PANORAMA ATUAL DA SITUAÇÃO DOS TRABALHADORES SUBMETIDOS ÀS CONDIÇÕES ANALÁGOAS Á DE ESCRAVO NO BRASIL
Atualmente, estima-se que o país tem 155,3 mil pessoas em situação análoga à escravidão, segundo o relatórioÍndice de Escravidão Global 2014, da Fundação WalkFree, divulgado em 17.11.2014[1], tais dados constituem uma realidade de grave violação aos direitos humanos, que envergonham não somente brasileiros, mas toda a comunidade internacional.
Além disso, o Ministério do Trabalho Emprego (MTE), divulgou em 13.05.2014 um balanço do trabalho escravo em 2013[2], que apontam um recorde em ações fiscais e resgate,num total de 2.063 trabalhadores em situação análoga a de escravo, efetuadas em 179 operações realizadas em todo país.
Apesar de o trabalho escravo estar geralmente associado ao campo e agropecuária, essa realidade vem se transformando. O mesmo relatório do MTE, mostra que, em 2013, pela primeira vez o número de libertações de trabalhadores na cidade foi maior que o da área rural. Um dos motivos apontados é o aumento da demanda na construção civil no Brasil.
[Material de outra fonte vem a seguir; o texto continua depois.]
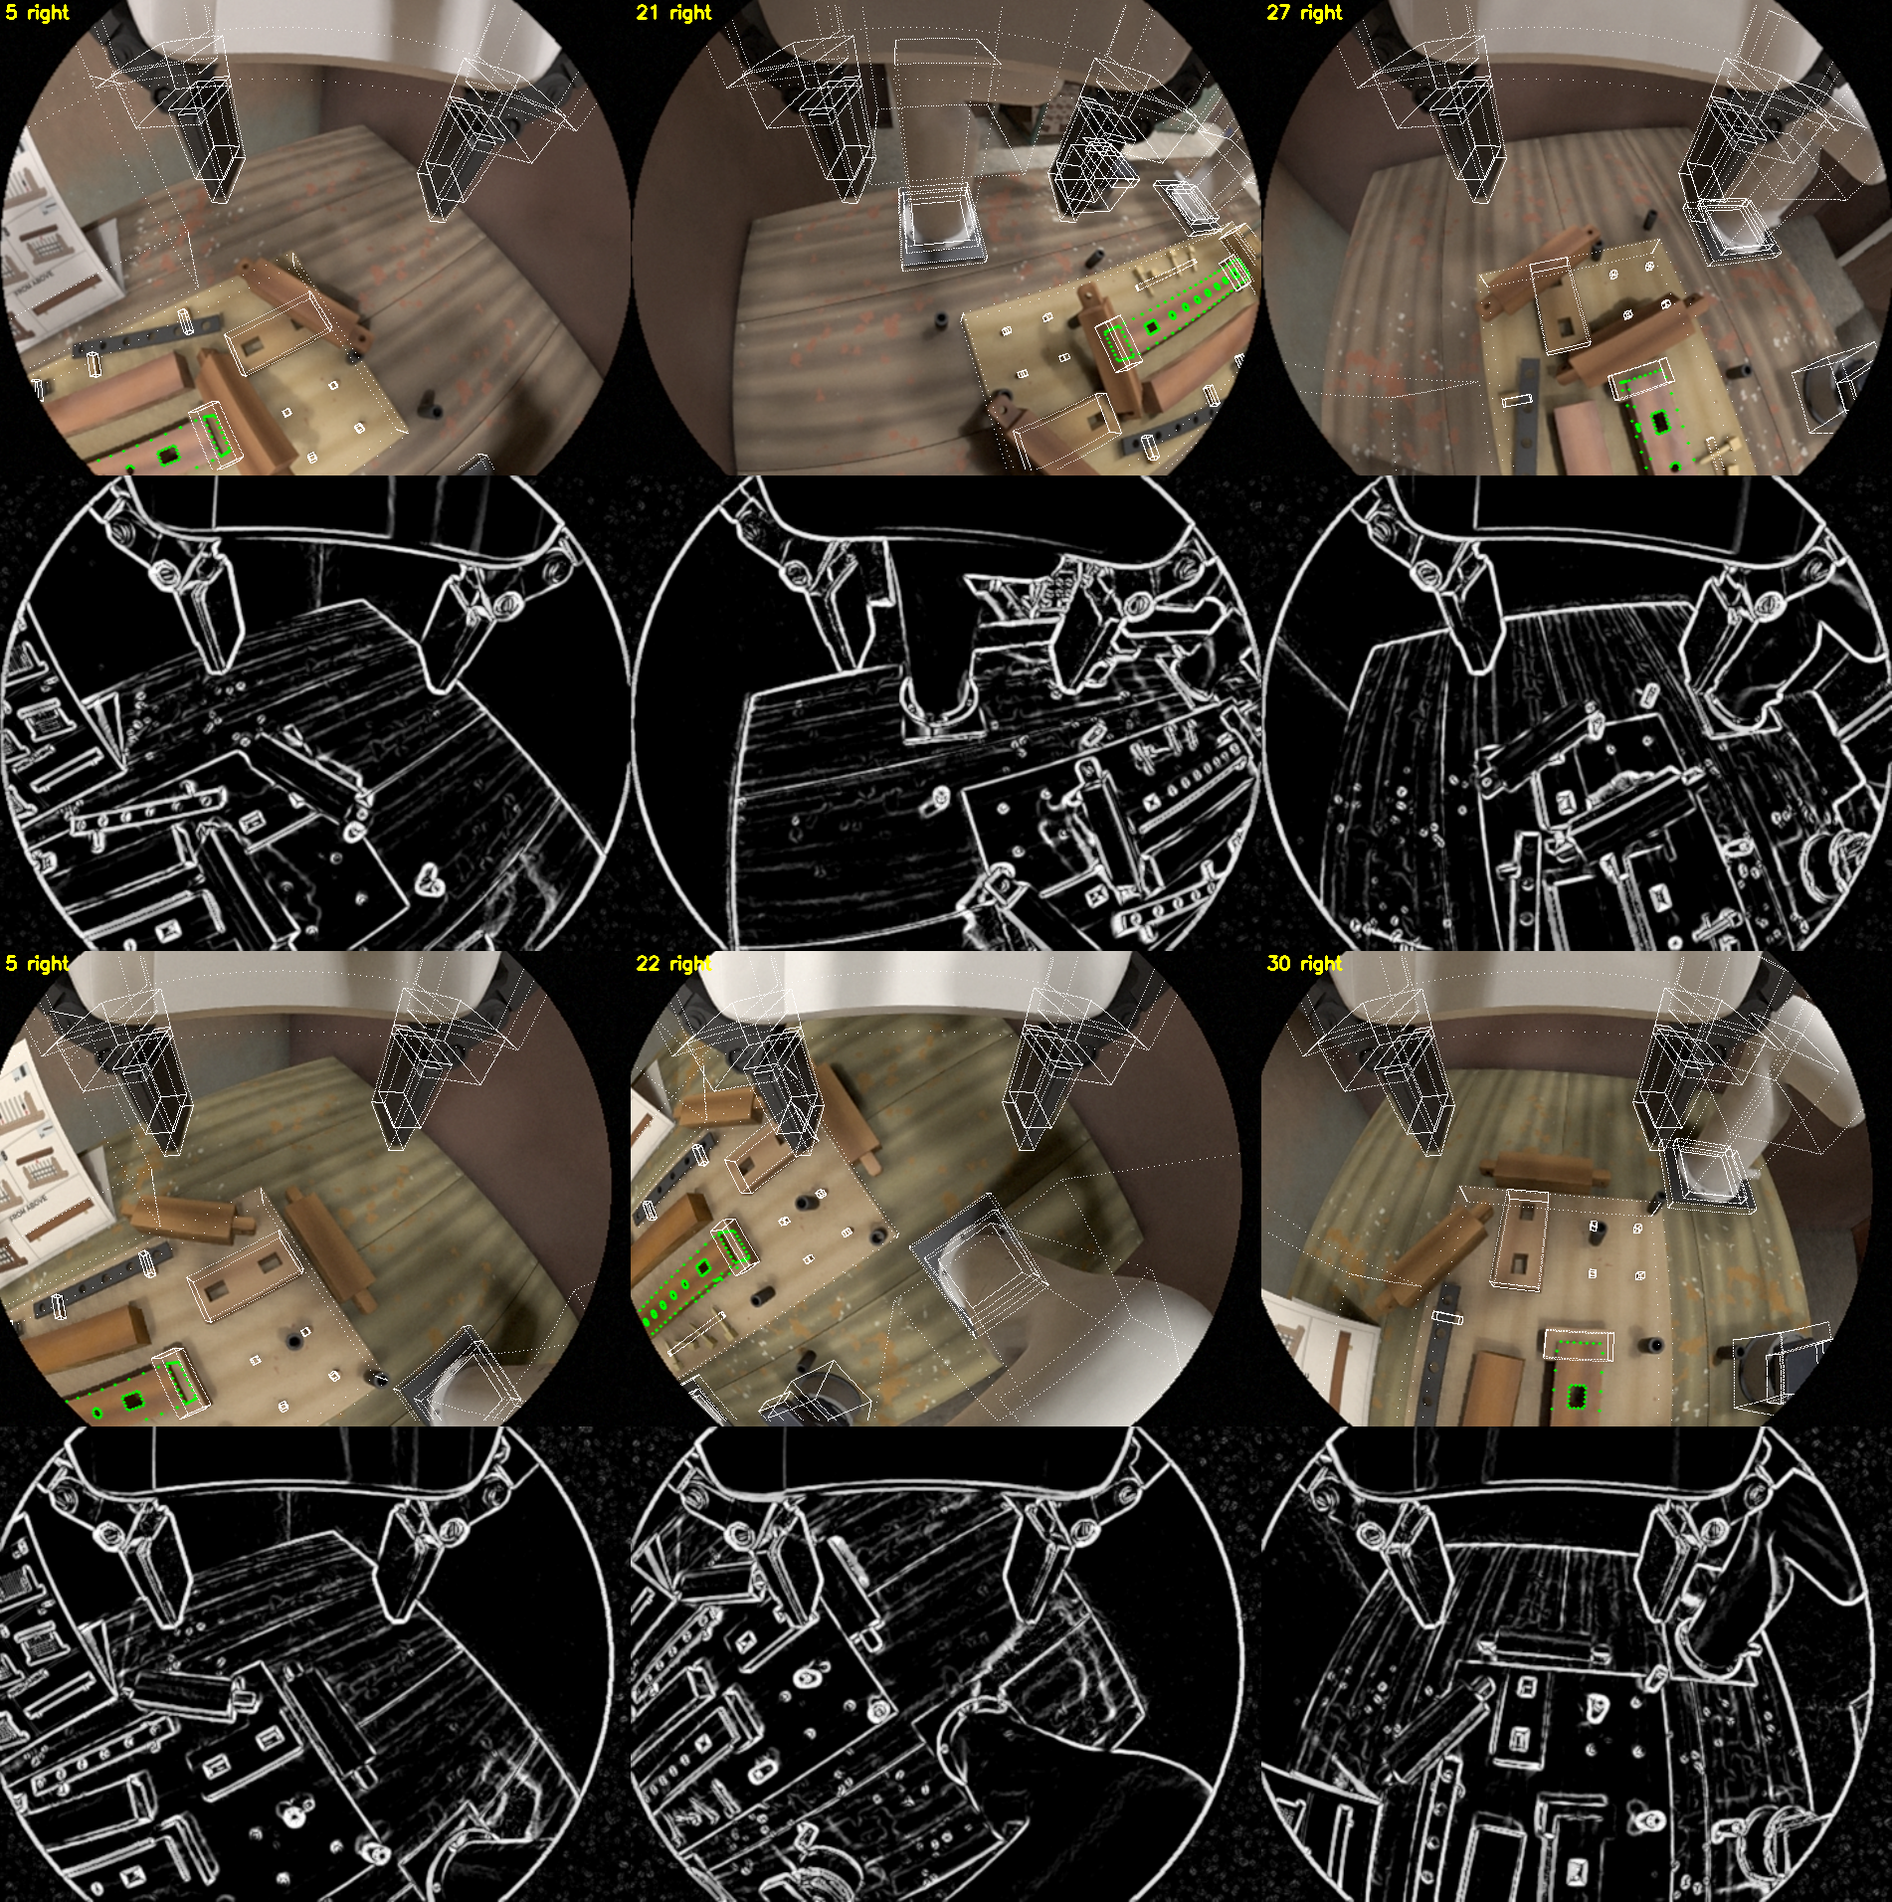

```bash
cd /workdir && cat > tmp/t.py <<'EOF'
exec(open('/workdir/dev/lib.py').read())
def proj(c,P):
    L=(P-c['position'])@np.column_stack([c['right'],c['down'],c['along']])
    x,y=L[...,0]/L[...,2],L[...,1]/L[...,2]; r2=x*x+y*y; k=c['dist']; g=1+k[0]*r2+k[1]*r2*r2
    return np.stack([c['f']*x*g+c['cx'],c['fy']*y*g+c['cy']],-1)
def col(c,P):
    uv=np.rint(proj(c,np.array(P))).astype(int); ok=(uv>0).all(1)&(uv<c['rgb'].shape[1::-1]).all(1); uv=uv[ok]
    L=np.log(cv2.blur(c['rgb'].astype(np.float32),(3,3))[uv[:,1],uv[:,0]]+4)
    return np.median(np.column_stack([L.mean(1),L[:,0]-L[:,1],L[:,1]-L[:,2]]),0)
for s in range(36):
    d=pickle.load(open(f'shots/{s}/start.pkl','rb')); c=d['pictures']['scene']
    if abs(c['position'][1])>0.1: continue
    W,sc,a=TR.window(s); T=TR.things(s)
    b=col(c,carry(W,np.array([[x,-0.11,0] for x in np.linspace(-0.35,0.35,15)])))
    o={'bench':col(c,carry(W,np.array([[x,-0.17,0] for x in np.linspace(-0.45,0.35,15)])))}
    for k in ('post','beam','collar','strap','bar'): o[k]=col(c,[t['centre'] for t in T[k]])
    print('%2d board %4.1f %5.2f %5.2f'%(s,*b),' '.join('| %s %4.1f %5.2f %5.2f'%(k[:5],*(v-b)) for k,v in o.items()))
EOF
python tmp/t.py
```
Sobre o trabalho escravo contemporâneo, o Procurador doTrabalho Ronaldo Lima dos Santos destaca suas diferentes denominações:
“Independentemente da denominação adotada – “trabalho escravo contemporâneo”, “escravidão por divida”, “trabalho forçado”, “trabalho obrigatório”, “redução à condição análoga à de escravo” [...] – em todas as hipóteses levantadas, constatamos flagrantemente a sempre presença de vícios de vontade, seja no início da arregimentação do trabalhador, no começo da prestação de serviços, no curso da relação de trabalho a até mesmo por ocasião do seu termino. Os mais diversos métodos de coação, simulação, fraude, dolo, indução ao erro, são empregados para cercear a vontade do empregado e obriga-lo à prestação de serviços contra sua vontade”[3]
Desta forma, o trabalho em condições análogas ao de escravo, caracteriza-se por restringir a liberdade do trabalhador e também quando não forem observadas as condições necessárias para que o ser humano possa trabalhar dignamente, respeitados os seus direitos e garantias.
DIRETRIZES INTERNACIONAIS E A LEGISLAÇÃO BRASILEIRA
Neste contexto, aOrganização Internacional do Trabalho (OIT), agência multilateral ligada à ONU (Organização das Nações Unidas) que tem por missão promover as garantias fundamentais dos trabalhadores, editou em 1930 a Convenção nº 29[4], - ratificada pelo Brasil em 1957, que definiu trabalho forçado como: “todo trabalho ou serviço exigido de uma pessoa sob a ameaça de sanção e para o qual ela não tiver se oferecido espontaneamente”.
Posteriormente, houve a promulgação da Convenção nº 105[5], também da OIT, da qual o Brasil é signatário, que determina a proibição de qualquer forma de trabalho forçado ou obrigatório como meio de coerção ou de educação política, bem como a mobilização de mão de obra como medida disciplinar no trabalho, punição por participação em greves ou como medida de discriminação.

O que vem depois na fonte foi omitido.